ROGER HOPES TO REFOCUS THE GROUP AND 
END THE MONTH WITH A CONSENSUS OF 
AGREEMENTS (OR AT LEAST A CLEAR RECORD 
OF DISAGREEMENTS)

TO EVERYONE!

DIANA WROTE:
The question isn't "Give us your 2c about mysticism?"
The question is "Re-read the first three chapters of LILA and discuss 
what Pirsig is saying and what it means"

TONY WROTE:
Q:  Is it envisaged that some underlying principles in Chapters 1 - 3 will
be agreed by everyone before Chapters 4 - 6 are approached? Or will 4 - 6 be
taken on regardless of the first result ?

ROGER REPLIES:
On March 11th, I attempted a succinct, non-controversial post summarizing 
what I saw as the three key conceptual strands of the initial chapters. I am 
not sure if the complete lack of response I received was due to the absence 
of quality in what I wrote, or due to everyone agreeing with it.  Regardless, 
the  discussion instead has veered off onto some tangents that are way off 
topic.  People are extrapolating on the themes and bringing in their own 
views and introducing material not only from later chapters, but from sources 
that have almost nothing to due with the first three chapters.

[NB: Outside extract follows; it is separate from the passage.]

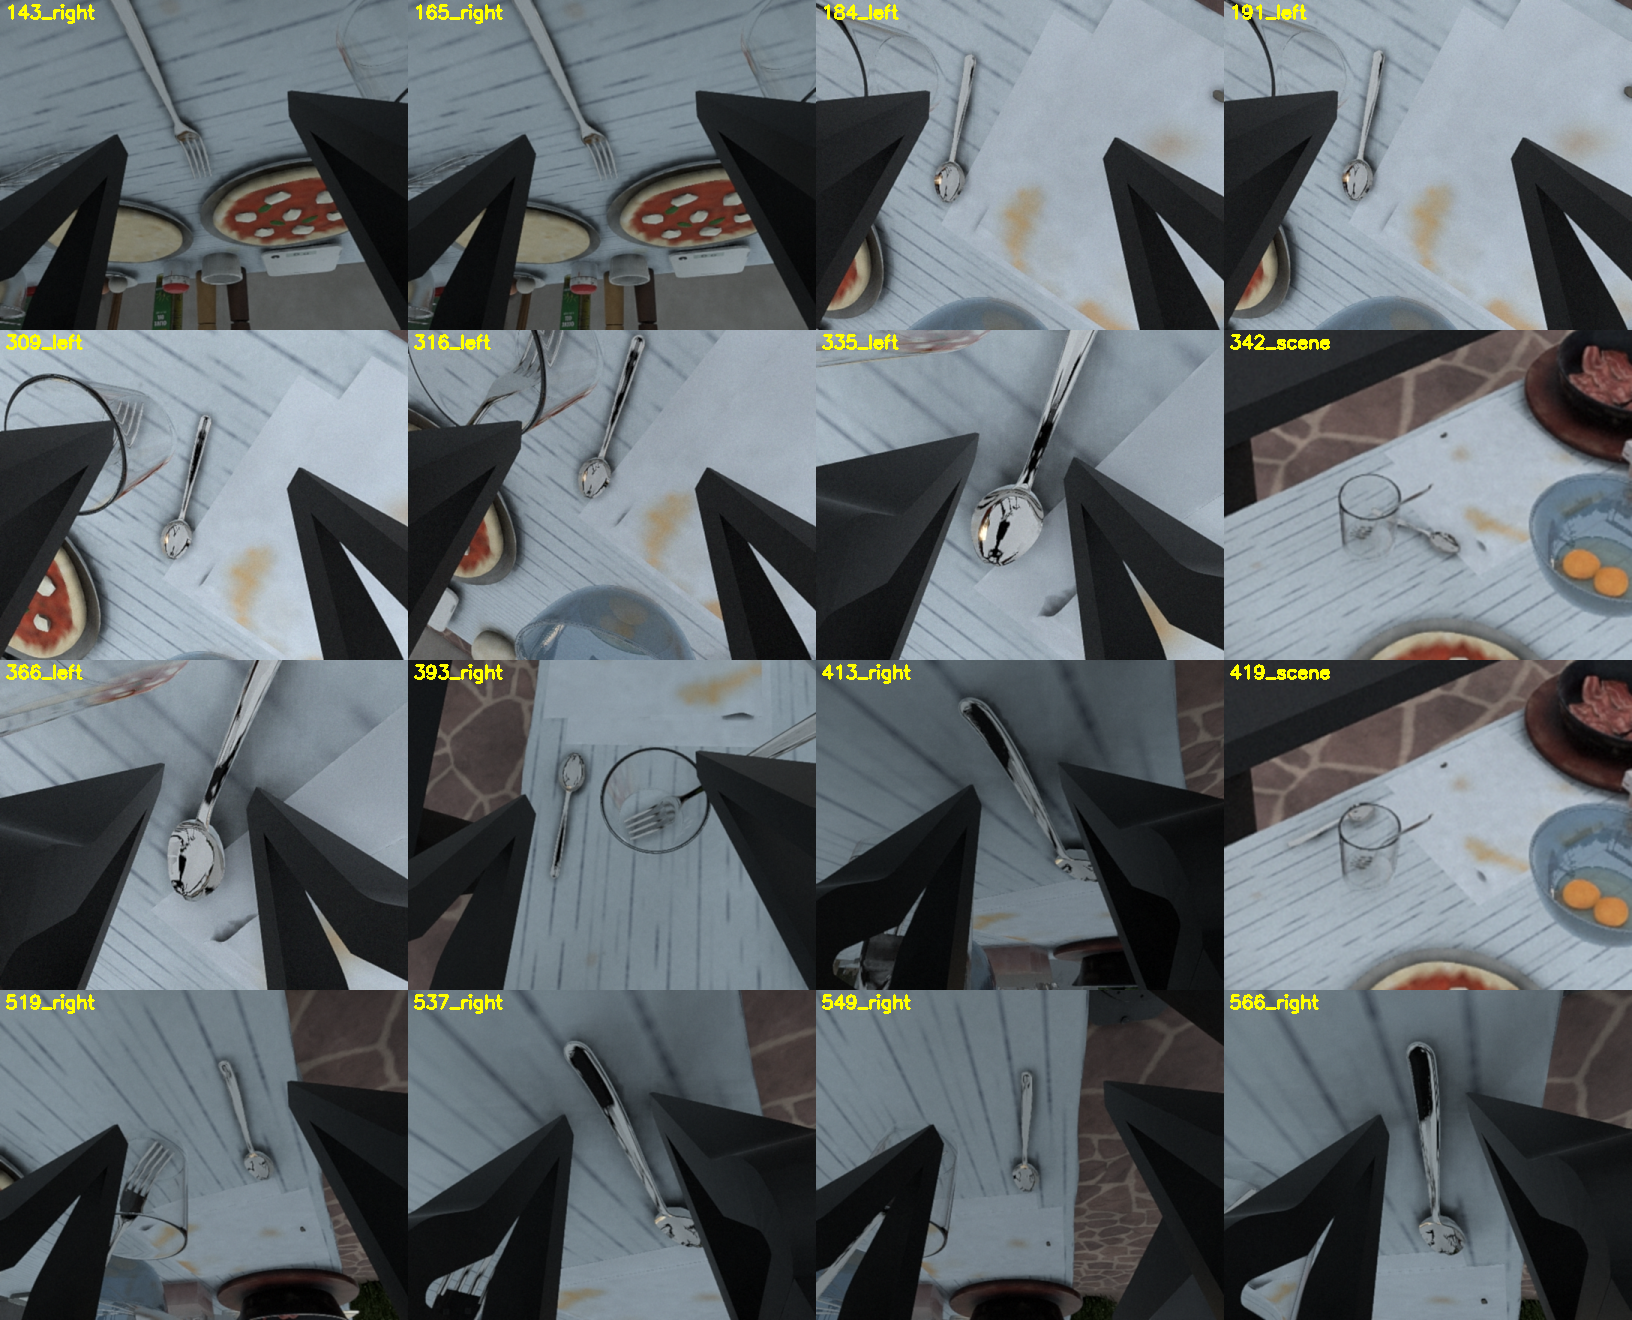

Could we refocus?  Below are what I see as the essential conceptual threads 
of our reading.  Please let me know if you agree or disagree with each of 
these.  

KEY CONCEPTS:
1) Pirsig clarifies the limitations of objectivity
2)  He highlights the mystical origin of the insights that eventually lead to 
the MOQ -- in this case the more perfect intellectual web of the MOQ clearly 
grew out of mystic insights germinated in the Peyote ceremony. 
3) He profiles the impact of American Indians on Western values with emphasis 
on their value of Freedom.

With the above three issues as a starting point, could the group please let 
me know if there is a consensus on these themes? What other KEY concepts need 
to be added from the first three chapters? (Note I have not included random 
access or time as key themes -- if someone sees these as integral, they need 
to champion them)

I am hoping that even Marco, Jonathan and Glenn will agree with my wording on 
mystic origins and peyote.  Whether mysticism is central to the metaphysics 
needs to be resolved in later chapters, but at this time I think we do need 
to acknowledge that the MOQ grew directly out of  Phaedrus' initial mystic 
insight.

Roger
Please read my March 11th post for additional clarifications on the key 
strands and how they inter-relate.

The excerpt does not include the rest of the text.